In the town, the population was spread out, with 27.9% under the age of 18, 6.4% from 18 to 24, 28.9% from 25 to 44, 23.1% from 45 to 64, and 13.6% who were 65 years of age or older. The median age was 38 years. For every 100 females, there were 99.7 males. For every 100 females age 18 and over, there were 100.6 males.

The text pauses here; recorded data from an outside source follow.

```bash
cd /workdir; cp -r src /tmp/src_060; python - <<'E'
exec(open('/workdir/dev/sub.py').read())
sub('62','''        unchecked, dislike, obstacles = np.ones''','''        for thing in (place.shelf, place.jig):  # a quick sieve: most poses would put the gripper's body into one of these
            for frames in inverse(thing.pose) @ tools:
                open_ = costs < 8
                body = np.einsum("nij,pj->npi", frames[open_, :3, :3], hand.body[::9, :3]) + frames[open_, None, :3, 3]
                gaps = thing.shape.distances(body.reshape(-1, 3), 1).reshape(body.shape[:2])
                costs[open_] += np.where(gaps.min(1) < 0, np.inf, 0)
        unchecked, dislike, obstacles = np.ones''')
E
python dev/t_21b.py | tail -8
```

The median income for a household in the town was $34,875, and the median income for a family was $42,464. Males had a median income of $30,500 versus $26,088 for females. The per capita income for the town was $17,733. About 9.7% of families and 16.0% of the population were below the poverty line, including 19.0% of those under age 18 and 8.4% of those age 65 or over.

Historical population
| Census | Pop. | Note | %± |
| 1820 | 1,986 |  | — |
| 1830 | 2,019 |  | 1.7% |
| 1840 | 1,794 |  | −11.1% |
| 1850 | 2,005 |  | 11.8% |
| 1860 | 2,223 |  | 10.9% |
| 1870 | 2,088 |  | −6.1% |
| 1880 | 2,202 |  | 5.5% |
| 1890 | 1,704 |  | −22.6% |
| 1900 | 1,677 |  | −1.6% |
| 1910 | 1,615 |  | −3.7% |
| 1920 | 1,305 |  | −19.2% |
| 1930 | 1,359 |  | 4.1% |
| 1940 | 1,402 |  | 3.2% |
| 1950 | 1,409 |  | 0.5% |
| 1960 | 1,329 |  | −5.7% |
| 1970 | 1,562 |  | 17.5% |
| 1980 | 1,696 |  | 8.6% |
| 1990 | 1,929 |  | 13.7% |
| 2000 | 1,901 |  | −1.5% |
| 2010 | 1,880 |  | −1.1% |
| 2020 | 1,808 |  | −3.8% |
U.S. Decennial Census

== Communities and locations in Berlin ==
- Berlin - The hamlet of Berlin on NY State Route 22. It was formerly called "North Berlin" after it was settled circa 1800.
- Bucks Corner - A hamlet at the junction of County Routes 40 and 41 in the western part of the town.
- Center Berlin - A hamlet south of Berlin village, on NY State Route 22.
- Cherry Plain - A hamlet in the southern part of the town on NY State Route 22.
- Cherry Plain State Park - A state park in the southwestern part of the town.
- Dyken Pond - A small lake located in the northwestern part of the town.
- Round Pond - A private pond in the western part of the town.
- Spring Lake - A private lake in the western part of the town.

==Climate==
This climatic region is typified by large seasonal temperature differences, with warm to hot (and often humid) summers and cold (sometimes severely cold) winters. According to the Köppen Climate Classification system, Berlin has a humid continental climate, abbreviated "Dfb" on climate maps.